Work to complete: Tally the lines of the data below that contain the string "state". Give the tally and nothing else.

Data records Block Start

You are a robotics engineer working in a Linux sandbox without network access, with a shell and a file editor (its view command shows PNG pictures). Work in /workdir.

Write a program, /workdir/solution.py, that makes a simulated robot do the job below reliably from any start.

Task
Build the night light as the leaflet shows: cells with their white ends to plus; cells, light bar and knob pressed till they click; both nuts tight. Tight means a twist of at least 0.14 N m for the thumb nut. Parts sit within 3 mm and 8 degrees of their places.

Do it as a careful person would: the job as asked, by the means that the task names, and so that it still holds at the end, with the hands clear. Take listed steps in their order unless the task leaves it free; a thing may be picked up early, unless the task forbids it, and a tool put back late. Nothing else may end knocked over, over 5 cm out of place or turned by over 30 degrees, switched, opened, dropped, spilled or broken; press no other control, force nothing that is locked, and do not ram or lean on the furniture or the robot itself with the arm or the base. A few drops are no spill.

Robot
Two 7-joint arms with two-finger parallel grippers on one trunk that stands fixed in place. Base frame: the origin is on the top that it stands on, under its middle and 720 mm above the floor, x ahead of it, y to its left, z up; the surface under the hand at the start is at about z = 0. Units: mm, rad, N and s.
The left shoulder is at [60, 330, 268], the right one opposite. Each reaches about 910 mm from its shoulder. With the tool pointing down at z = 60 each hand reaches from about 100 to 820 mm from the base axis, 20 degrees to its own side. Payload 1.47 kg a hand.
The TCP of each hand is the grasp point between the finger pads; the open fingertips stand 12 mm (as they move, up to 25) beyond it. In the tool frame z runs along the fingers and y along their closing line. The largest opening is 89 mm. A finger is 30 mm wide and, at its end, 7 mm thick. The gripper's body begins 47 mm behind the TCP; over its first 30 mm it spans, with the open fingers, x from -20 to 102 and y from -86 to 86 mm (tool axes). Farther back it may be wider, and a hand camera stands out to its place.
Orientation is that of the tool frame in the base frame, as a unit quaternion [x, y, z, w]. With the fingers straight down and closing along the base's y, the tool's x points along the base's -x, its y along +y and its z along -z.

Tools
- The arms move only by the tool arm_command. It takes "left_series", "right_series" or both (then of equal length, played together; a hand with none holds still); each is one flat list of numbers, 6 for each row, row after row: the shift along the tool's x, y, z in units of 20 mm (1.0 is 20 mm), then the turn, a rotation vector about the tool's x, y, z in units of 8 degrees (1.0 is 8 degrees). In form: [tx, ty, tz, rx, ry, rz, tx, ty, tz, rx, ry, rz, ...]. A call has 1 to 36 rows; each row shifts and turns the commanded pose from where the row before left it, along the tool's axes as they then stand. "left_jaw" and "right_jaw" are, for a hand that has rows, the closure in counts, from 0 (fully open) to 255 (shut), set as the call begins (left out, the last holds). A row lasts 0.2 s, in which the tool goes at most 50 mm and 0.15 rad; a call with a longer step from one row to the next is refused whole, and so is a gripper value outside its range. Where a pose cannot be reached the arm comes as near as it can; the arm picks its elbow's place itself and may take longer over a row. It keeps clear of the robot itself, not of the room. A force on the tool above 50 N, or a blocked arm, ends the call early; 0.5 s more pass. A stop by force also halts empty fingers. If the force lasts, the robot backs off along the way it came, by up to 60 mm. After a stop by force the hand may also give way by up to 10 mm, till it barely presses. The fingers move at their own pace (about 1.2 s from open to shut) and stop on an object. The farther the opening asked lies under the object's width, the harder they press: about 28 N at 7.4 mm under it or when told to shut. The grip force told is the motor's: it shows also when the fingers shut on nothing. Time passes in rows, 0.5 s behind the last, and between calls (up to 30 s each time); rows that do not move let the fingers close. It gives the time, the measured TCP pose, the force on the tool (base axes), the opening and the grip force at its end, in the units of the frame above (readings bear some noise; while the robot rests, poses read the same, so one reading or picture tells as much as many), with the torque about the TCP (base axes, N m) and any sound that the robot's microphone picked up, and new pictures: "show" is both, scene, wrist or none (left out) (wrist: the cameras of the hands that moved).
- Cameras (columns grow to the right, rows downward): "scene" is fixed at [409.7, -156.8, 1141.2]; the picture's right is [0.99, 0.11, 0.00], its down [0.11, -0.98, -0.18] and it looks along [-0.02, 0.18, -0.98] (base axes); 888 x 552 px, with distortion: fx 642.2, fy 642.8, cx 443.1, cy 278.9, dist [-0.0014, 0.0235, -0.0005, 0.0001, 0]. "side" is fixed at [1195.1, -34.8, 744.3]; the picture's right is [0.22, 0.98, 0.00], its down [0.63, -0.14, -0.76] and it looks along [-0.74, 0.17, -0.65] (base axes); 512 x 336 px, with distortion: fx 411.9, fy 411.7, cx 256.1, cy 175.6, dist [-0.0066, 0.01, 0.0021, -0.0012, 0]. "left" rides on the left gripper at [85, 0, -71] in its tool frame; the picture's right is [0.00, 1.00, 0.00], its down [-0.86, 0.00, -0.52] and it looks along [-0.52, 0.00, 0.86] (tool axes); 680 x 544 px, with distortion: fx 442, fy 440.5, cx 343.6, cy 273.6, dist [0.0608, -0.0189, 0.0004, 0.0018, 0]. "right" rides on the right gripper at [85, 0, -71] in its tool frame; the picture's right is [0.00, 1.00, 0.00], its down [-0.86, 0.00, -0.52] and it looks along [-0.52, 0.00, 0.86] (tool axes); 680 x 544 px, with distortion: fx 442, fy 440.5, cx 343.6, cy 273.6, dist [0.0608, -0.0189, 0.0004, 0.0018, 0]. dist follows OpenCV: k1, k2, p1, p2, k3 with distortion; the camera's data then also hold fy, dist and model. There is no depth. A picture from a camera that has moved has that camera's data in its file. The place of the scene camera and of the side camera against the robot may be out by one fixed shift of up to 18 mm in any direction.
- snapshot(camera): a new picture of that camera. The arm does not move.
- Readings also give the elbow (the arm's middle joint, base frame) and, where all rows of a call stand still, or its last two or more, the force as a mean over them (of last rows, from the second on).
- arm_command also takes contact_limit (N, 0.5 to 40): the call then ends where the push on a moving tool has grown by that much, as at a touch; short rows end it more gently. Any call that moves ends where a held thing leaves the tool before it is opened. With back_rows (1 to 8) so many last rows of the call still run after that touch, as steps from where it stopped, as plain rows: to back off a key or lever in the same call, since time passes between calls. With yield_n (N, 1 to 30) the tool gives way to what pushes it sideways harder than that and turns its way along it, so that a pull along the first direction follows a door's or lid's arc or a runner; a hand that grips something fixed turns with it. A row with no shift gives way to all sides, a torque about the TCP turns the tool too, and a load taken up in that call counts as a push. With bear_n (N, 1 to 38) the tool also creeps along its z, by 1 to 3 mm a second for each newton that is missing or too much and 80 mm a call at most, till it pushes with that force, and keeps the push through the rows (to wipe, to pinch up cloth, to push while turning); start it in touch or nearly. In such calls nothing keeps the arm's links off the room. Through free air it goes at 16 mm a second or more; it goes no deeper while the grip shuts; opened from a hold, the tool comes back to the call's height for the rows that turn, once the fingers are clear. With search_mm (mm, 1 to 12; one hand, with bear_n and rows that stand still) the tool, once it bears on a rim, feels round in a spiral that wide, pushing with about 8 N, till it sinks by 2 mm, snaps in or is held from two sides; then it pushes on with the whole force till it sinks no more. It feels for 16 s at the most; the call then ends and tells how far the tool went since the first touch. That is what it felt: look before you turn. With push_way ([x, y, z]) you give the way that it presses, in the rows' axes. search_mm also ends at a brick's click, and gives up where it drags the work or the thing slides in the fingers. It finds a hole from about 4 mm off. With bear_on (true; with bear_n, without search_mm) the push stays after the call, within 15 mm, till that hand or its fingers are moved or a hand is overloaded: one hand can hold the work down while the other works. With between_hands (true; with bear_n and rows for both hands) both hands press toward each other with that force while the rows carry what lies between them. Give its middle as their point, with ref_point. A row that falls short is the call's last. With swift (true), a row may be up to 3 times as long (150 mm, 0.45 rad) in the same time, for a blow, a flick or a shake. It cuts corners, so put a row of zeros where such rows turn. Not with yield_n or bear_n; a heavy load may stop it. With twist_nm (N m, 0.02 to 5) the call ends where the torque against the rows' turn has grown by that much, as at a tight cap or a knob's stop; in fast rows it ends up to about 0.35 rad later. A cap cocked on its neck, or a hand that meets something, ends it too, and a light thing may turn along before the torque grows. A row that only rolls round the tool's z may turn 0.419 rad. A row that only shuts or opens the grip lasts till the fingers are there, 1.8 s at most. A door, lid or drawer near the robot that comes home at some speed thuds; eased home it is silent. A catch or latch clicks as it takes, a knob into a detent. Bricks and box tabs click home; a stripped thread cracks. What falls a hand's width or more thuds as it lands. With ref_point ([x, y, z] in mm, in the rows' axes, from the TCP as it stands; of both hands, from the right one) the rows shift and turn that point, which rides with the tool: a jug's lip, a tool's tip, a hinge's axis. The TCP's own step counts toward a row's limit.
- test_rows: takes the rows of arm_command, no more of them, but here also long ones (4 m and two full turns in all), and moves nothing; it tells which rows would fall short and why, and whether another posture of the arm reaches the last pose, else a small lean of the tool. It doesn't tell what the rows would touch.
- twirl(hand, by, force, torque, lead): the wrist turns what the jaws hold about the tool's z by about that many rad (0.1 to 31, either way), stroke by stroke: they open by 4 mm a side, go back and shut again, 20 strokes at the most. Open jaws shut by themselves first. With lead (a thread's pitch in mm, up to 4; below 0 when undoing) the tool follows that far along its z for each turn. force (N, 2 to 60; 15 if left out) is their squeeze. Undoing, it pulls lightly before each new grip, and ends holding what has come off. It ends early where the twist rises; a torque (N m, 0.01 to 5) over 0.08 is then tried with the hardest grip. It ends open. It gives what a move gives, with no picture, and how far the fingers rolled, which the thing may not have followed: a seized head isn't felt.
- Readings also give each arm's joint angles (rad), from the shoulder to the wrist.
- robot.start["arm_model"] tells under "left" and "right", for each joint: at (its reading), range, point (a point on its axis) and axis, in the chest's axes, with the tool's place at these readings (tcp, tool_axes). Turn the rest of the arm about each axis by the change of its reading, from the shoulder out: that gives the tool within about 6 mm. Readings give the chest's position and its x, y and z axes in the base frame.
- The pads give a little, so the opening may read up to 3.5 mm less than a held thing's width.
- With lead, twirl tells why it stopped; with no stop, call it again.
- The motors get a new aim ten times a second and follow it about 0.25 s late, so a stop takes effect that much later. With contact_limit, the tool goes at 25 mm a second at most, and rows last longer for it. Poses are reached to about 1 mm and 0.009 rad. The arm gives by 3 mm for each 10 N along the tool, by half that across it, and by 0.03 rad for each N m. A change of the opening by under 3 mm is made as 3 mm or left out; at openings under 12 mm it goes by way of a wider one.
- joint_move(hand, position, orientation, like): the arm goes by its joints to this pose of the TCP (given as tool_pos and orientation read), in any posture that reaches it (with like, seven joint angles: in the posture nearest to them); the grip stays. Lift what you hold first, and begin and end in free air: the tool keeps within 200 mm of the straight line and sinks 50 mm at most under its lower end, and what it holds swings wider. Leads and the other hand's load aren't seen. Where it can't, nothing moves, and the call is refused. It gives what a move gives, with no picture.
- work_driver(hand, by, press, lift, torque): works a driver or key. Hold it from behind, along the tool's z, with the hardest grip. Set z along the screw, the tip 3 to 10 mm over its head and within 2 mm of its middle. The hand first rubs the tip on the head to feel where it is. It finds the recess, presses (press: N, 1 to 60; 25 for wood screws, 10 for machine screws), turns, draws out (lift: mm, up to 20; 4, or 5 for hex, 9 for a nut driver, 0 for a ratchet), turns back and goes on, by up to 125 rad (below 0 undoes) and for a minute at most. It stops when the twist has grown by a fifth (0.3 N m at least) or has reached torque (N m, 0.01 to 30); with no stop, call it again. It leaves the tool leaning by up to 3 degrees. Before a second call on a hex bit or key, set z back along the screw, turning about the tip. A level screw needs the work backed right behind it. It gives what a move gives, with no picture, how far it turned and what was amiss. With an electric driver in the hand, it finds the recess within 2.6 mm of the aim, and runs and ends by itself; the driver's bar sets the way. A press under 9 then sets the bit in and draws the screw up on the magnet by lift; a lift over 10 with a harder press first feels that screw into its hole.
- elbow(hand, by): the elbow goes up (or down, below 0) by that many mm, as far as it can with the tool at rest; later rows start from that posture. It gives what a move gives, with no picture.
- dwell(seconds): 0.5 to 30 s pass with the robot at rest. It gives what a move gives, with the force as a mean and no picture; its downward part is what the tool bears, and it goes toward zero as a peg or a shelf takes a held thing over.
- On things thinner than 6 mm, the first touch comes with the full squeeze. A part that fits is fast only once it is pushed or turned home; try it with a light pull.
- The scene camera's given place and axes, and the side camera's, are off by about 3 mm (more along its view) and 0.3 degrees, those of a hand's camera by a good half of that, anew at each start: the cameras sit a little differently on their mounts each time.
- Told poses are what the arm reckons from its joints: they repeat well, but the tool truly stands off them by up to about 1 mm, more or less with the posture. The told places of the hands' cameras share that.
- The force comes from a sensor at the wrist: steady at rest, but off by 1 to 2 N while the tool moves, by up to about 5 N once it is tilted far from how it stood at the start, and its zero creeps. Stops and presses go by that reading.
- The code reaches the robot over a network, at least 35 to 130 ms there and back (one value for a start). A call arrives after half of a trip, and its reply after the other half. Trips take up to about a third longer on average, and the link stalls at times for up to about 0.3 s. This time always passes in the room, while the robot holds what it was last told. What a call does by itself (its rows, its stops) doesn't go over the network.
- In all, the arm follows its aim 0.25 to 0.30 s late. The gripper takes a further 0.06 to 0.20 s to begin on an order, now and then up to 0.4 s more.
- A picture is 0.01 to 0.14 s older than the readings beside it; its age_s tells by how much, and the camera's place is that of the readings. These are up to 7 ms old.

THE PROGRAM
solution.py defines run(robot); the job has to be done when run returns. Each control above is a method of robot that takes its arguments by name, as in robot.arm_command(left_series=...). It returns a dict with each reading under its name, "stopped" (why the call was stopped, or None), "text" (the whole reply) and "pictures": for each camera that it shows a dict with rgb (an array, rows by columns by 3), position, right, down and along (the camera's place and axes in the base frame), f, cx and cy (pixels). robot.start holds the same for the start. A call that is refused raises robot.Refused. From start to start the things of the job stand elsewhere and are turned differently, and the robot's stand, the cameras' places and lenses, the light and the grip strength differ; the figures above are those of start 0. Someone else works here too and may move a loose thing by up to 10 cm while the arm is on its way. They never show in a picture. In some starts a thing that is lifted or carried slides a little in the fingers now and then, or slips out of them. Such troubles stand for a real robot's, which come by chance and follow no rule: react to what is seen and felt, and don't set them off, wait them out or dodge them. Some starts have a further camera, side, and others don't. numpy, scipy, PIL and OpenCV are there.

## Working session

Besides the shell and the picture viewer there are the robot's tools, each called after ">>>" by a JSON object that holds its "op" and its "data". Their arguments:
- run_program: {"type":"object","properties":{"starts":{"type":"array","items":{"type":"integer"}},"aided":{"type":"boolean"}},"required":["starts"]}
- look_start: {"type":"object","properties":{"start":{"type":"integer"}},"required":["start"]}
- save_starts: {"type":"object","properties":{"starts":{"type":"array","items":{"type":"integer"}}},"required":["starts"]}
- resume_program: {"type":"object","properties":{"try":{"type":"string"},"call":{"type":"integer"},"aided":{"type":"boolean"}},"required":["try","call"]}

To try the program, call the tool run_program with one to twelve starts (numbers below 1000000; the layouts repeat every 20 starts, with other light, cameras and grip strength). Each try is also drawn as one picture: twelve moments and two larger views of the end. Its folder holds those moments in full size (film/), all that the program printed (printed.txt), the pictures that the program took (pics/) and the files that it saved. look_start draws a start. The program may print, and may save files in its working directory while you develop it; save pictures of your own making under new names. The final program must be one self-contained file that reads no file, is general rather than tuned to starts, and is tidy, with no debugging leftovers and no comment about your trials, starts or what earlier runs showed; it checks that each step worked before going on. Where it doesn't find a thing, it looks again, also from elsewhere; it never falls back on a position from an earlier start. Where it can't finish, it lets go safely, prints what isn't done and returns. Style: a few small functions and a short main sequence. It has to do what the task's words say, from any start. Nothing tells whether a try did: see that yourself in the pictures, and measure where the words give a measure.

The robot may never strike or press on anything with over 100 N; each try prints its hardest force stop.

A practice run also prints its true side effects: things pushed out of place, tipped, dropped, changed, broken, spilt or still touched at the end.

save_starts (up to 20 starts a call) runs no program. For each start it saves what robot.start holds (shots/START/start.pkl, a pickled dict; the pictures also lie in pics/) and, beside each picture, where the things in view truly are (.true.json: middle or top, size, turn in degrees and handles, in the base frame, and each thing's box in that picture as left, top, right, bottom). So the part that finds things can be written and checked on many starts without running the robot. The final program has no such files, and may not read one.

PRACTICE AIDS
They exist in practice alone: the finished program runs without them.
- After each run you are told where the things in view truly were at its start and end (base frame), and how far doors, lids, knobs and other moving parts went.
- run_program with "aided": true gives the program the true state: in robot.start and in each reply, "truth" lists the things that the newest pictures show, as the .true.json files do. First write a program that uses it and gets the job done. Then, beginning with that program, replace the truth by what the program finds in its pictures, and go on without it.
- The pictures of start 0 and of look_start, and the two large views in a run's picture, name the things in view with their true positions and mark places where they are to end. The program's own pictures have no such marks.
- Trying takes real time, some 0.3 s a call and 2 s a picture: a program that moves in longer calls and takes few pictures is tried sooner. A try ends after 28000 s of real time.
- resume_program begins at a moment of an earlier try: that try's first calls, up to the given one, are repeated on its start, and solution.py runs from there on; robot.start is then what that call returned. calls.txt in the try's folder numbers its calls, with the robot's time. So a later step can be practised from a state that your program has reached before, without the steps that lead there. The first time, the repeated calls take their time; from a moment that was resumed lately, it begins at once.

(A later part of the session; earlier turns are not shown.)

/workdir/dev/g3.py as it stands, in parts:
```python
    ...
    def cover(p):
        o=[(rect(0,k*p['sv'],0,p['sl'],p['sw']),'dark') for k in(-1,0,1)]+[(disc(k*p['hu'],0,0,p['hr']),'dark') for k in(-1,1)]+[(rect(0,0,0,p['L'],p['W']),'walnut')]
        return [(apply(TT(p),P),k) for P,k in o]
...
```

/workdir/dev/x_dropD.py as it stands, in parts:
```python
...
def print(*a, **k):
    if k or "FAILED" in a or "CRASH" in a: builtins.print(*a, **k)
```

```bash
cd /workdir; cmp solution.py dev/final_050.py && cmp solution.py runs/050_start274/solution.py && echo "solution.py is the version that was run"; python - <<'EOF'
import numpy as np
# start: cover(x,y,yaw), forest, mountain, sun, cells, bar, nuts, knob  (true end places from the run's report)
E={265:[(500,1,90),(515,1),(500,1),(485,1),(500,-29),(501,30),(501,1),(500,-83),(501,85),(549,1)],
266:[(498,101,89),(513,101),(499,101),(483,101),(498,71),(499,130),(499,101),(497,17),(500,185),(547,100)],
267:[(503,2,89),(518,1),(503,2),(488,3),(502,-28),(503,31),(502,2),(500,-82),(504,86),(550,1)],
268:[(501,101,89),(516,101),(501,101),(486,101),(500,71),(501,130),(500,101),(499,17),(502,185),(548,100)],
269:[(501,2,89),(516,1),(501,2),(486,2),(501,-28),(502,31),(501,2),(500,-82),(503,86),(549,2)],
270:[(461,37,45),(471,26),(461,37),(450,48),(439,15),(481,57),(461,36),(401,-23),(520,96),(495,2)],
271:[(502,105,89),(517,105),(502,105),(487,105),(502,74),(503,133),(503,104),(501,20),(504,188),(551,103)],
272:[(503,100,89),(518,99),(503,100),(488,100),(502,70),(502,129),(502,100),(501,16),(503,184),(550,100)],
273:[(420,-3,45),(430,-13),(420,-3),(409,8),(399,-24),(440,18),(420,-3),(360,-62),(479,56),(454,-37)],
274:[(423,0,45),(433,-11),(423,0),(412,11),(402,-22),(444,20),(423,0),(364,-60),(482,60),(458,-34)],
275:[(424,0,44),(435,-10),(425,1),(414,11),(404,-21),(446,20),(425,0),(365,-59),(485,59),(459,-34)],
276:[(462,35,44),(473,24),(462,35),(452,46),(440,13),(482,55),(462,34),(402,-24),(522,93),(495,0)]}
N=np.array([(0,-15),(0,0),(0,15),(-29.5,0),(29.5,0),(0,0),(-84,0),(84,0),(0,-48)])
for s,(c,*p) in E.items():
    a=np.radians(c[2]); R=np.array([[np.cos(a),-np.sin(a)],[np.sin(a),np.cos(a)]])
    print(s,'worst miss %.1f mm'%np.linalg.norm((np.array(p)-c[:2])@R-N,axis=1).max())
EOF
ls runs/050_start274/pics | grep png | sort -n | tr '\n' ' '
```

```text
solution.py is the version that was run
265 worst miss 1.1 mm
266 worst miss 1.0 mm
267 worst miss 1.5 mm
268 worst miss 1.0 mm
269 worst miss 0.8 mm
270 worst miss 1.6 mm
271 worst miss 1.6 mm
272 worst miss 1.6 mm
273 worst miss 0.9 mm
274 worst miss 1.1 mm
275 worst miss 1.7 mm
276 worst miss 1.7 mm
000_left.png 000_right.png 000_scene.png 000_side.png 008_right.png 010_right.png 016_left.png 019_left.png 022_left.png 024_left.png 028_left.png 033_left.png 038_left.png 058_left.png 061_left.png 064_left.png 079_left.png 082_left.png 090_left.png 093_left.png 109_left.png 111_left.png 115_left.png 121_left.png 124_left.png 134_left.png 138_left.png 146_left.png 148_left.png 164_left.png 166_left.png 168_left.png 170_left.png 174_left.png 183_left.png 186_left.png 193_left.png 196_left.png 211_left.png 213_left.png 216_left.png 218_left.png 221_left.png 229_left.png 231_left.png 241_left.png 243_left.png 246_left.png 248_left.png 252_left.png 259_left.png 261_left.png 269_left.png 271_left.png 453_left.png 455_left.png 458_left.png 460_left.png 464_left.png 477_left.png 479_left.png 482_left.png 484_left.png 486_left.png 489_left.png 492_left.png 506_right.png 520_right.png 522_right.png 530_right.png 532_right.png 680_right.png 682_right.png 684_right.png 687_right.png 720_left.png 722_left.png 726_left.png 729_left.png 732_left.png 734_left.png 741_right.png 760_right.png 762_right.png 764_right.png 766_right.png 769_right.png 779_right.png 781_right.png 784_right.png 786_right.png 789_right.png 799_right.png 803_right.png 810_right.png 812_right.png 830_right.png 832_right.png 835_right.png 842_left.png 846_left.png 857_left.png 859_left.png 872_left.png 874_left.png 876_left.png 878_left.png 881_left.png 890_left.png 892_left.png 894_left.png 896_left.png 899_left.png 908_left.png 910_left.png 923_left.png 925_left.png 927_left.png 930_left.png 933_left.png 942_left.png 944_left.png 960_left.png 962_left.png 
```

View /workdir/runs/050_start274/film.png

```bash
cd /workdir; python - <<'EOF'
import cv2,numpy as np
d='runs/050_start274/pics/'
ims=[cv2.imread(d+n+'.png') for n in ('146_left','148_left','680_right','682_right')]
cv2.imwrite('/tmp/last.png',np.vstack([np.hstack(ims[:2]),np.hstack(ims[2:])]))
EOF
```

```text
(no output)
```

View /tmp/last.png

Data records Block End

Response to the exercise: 2